The first day of the first month of the Tibetan calendar (February or March of the Gregorian calendar) is marked by New Year celebrations all over Tibet. Monasteries, temples, and home chapels are visited at dawn, and offerings are made before statues and relics of deities and saints. During the Festival a special fried cookie known, as kha-zas is prepared in every home, either a real or an artificial head of a horned sheep adorns the offerings. A colorful container filled with barley flour and wheat grain and another container of chang are presented to all visitors, who take a pinch of the contents and make an offering to the deities by throwing it in the air.

In early morning of the first day of the Tibetan year the people in their rich dresses, with Droso-chema in their hands, visit their relatives and friends and exchange greetings. In the following few days, they sing and dance, drink wines together or go to the nearby monastery to pay their respects to the Buddha. 
Shoton Festival in Lhasa
The first day of the seventh month of the Tibetan year is the time for Shoton or the Yogurt Banquet Festival, which falls in August. When the lamas came back from their cultivation in mountains, they are welcomed by local people and their relatives with yogurt and had an outdoor banquet.

Tibetan artists from different schools from various parts gather in Norbu Lingka, Lhasa, for opera performances and competitions for several days. Ceremony for sunning Buddha is held at the Drepung Monastery.

Saga Dawa Festival

Also known as the Festival for Releasing Living Things, Tibetan people do not eat meat or kill any living things in the fourth month of the Tibetan year in order to concentrate their efforts on worshipping. A legend says on the 15th day of the fourth month of the Tibetan year Sakyamuni was born, became a Buddha and died.

On this day each year, the people will dress in their splendid attire and sing and dance and have a picnic or gather in Lingka.

Wangkor Festival

This festival is for wishing good harvest and lasts for one to three days. In splendid attire and having colorful flags in their hands, the people tie highland barley and wheatears into a bumper-harvest pagoda with khata scarves. They walk around their fields while beating drums and gongs while singing songs before a horse racing. After the festival they begin to harvest their crops.

Sorcerer's Dance Festival

On the 29th day of the 12th month of the Tibetan year, the monasteries in various places will hold a grand ceremony to drive off devils for the coming new year.

All the Tibetan families clean and decorate their houses. People believe before the coming of the next year, all devils and dirt things should be cleared away in order to have a good weather for the crops, a happy life and good harvest in the next year.

Dama Festival in Gyantse

On the 18th day of the fourth month of the Tibetan year in May or June, the farmers and herdsmen gather in Gyantse for horse racing, archery competitions, singing and dancing, amusements and exchanging goods and materials.

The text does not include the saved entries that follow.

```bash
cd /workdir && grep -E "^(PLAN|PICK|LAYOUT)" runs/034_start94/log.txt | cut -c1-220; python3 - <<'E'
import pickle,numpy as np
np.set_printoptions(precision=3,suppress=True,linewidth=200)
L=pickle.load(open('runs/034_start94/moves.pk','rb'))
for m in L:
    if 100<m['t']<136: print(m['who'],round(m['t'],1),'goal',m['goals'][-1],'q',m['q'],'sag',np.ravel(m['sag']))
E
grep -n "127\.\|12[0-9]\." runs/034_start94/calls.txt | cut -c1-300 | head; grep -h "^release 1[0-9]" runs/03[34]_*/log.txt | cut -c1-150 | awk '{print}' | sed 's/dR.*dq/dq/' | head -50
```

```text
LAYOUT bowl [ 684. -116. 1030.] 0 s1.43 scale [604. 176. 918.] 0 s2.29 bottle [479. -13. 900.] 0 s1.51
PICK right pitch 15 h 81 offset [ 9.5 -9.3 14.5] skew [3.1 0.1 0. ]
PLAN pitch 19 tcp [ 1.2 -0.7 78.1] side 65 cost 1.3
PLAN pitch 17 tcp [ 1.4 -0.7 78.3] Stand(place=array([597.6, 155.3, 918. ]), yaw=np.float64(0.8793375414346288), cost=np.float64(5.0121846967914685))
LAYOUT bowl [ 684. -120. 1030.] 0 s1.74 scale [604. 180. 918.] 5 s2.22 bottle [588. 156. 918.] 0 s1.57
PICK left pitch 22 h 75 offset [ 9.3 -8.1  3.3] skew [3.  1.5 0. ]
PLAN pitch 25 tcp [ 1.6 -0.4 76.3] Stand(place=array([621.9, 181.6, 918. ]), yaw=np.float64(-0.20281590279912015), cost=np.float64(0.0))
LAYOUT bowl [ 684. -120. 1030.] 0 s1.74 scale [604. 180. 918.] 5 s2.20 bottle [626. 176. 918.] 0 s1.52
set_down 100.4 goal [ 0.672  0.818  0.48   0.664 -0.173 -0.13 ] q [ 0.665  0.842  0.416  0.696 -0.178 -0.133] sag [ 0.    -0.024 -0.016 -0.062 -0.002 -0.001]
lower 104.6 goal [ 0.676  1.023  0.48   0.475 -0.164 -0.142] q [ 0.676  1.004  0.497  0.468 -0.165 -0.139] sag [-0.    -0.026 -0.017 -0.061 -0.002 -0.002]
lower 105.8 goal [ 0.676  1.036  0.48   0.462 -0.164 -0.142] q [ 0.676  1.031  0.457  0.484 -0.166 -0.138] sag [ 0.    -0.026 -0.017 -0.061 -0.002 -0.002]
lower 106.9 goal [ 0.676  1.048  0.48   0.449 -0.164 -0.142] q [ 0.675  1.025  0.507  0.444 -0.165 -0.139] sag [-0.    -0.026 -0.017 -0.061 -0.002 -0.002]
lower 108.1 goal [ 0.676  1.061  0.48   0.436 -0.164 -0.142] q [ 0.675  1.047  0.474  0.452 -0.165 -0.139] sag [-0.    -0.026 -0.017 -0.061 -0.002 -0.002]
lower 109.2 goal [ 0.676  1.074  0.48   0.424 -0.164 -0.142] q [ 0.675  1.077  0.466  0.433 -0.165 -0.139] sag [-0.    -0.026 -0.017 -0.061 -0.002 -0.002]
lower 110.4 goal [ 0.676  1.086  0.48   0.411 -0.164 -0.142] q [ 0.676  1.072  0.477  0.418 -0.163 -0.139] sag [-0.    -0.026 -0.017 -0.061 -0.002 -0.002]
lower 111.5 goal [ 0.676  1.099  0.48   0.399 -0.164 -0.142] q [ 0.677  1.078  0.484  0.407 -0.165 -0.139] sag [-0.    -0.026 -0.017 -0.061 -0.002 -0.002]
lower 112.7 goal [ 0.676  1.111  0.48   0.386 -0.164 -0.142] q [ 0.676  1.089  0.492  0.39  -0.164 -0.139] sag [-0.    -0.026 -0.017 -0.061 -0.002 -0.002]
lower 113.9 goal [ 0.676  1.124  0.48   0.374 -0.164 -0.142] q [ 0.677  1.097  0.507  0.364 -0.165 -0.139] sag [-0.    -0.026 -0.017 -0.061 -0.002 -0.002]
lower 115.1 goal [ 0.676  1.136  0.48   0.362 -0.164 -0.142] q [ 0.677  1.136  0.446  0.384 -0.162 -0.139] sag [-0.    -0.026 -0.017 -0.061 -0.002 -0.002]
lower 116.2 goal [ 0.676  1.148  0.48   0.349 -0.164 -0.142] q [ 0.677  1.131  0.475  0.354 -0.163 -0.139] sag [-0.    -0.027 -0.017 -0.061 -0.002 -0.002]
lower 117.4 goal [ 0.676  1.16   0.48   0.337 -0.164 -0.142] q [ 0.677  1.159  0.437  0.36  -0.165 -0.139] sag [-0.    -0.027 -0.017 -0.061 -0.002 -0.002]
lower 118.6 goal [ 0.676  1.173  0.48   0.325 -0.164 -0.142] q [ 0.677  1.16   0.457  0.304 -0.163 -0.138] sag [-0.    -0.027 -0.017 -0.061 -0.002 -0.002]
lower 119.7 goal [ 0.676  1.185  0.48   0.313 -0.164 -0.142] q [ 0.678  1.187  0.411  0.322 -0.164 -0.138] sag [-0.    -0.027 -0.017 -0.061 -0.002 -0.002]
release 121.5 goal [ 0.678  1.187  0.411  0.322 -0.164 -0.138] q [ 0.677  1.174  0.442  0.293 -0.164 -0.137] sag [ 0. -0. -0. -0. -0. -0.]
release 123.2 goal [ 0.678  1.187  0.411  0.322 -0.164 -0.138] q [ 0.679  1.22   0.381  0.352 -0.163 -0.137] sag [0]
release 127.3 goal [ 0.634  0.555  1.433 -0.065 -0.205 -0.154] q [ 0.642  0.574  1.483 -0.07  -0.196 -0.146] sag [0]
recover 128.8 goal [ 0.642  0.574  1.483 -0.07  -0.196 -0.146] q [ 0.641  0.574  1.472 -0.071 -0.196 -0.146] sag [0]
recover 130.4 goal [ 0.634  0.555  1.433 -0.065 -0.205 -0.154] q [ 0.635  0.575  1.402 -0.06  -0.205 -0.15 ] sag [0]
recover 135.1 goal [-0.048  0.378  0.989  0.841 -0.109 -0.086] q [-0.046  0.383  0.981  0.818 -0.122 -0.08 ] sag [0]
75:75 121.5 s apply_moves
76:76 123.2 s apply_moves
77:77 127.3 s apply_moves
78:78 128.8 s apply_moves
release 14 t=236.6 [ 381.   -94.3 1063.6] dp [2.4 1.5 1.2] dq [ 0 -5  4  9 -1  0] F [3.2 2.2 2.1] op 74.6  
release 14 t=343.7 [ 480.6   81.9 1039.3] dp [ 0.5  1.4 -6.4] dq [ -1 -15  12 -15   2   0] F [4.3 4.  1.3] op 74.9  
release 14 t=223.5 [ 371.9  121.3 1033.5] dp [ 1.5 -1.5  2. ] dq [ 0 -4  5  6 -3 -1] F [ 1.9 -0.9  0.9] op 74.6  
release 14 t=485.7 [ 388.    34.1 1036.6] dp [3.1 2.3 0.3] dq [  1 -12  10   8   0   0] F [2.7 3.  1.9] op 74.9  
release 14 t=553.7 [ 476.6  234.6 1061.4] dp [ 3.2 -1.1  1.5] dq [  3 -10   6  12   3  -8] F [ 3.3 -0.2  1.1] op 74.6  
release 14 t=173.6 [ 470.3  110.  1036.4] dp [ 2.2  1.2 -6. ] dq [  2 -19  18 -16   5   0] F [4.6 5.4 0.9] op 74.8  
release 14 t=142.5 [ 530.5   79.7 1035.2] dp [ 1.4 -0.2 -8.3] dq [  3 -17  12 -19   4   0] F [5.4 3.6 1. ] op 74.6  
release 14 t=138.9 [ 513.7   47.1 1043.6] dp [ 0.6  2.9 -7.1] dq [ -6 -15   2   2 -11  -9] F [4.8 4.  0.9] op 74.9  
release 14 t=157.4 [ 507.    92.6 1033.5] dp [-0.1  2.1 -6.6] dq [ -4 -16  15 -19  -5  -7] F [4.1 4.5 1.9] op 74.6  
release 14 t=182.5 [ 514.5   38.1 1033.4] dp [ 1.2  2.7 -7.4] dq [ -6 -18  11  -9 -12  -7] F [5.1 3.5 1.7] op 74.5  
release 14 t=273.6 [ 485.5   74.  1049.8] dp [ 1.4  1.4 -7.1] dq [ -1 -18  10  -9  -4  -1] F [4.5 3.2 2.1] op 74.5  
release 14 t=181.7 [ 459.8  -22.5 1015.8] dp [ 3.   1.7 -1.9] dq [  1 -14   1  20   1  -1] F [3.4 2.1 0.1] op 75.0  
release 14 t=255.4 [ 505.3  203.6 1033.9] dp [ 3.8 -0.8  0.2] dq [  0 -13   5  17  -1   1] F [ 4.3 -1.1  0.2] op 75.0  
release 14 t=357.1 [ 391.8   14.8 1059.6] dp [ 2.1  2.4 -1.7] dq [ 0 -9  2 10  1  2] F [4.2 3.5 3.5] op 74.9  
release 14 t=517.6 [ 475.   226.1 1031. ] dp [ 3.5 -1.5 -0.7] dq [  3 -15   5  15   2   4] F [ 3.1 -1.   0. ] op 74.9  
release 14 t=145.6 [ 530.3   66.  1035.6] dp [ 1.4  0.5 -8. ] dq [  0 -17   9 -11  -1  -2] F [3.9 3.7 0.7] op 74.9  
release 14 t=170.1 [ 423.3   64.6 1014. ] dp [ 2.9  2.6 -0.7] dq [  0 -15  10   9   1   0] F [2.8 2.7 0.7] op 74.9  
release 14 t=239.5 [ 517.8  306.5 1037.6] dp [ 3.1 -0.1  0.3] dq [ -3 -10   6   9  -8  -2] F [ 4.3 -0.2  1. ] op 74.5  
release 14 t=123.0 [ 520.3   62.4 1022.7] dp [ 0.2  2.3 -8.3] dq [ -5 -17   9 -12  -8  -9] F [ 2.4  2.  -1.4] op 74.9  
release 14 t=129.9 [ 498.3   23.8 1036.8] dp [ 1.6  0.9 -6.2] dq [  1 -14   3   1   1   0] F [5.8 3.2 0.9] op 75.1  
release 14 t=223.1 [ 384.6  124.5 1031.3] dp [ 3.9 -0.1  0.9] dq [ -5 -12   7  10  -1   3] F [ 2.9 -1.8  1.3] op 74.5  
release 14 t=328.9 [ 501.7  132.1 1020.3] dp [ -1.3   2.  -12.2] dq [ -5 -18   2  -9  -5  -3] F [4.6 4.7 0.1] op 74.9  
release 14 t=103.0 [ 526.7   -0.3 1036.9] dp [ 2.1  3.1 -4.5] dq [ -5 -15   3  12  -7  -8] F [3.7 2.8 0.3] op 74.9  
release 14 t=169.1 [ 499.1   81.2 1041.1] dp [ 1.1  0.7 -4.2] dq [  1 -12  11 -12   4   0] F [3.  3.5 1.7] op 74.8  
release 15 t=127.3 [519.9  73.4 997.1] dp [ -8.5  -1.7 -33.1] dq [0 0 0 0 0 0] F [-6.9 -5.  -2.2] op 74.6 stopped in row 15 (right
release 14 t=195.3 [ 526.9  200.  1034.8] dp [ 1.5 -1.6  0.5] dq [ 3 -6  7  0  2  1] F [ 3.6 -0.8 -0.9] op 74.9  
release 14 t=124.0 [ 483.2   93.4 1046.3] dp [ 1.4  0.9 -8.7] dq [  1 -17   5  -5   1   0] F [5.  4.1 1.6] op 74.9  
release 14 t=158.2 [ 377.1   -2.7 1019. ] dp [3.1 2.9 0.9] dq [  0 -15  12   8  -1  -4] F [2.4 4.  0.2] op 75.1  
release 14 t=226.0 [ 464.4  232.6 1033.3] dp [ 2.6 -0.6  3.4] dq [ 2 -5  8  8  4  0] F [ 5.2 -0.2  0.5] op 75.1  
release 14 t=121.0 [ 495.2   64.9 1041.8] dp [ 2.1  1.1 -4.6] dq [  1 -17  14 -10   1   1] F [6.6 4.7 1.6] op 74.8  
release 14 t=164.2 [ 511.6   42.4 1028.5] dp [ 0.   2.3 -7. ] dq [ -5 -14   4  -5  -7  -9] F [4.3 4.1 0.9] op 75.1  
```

Buttered Sculpture Festival

This festival is held on the 15th day of the first month of the Tibet year. During the festival, lamas from various monasteries and folk artists make colorful buttered sculptures in the shapes of flowers, immortals, figures, birds and animals. They hang these sculptures onto the flower frames in the Jokhang Monastery. In the evening, they ignite the butter oil lamps and organize puppet shows.

Ganden-Namgye (Illumination) Festival

This festival falls on the 25th day of the 10th month of the Tibetan year or in November or December. A legend says it was the day on which the great reformer and the founder of the Yellow Sect Zonggaba achieved his attainment in cultivation.

During this festival, the people ignite numerous lamps on the roofs of their houses and chant scriptures to pay their respects to Zonggaba.

Bathing Festival

This one-week festival falls in the seventh month of the Tibetan year or in September when the Venus appears. During this week, the water is believed to be purer and clearer than other times to wash. It is believed that taking bath during this festival will cure diseases. People in various parts of Tibet have bath, wash their clothes and play in the rivers and lakes.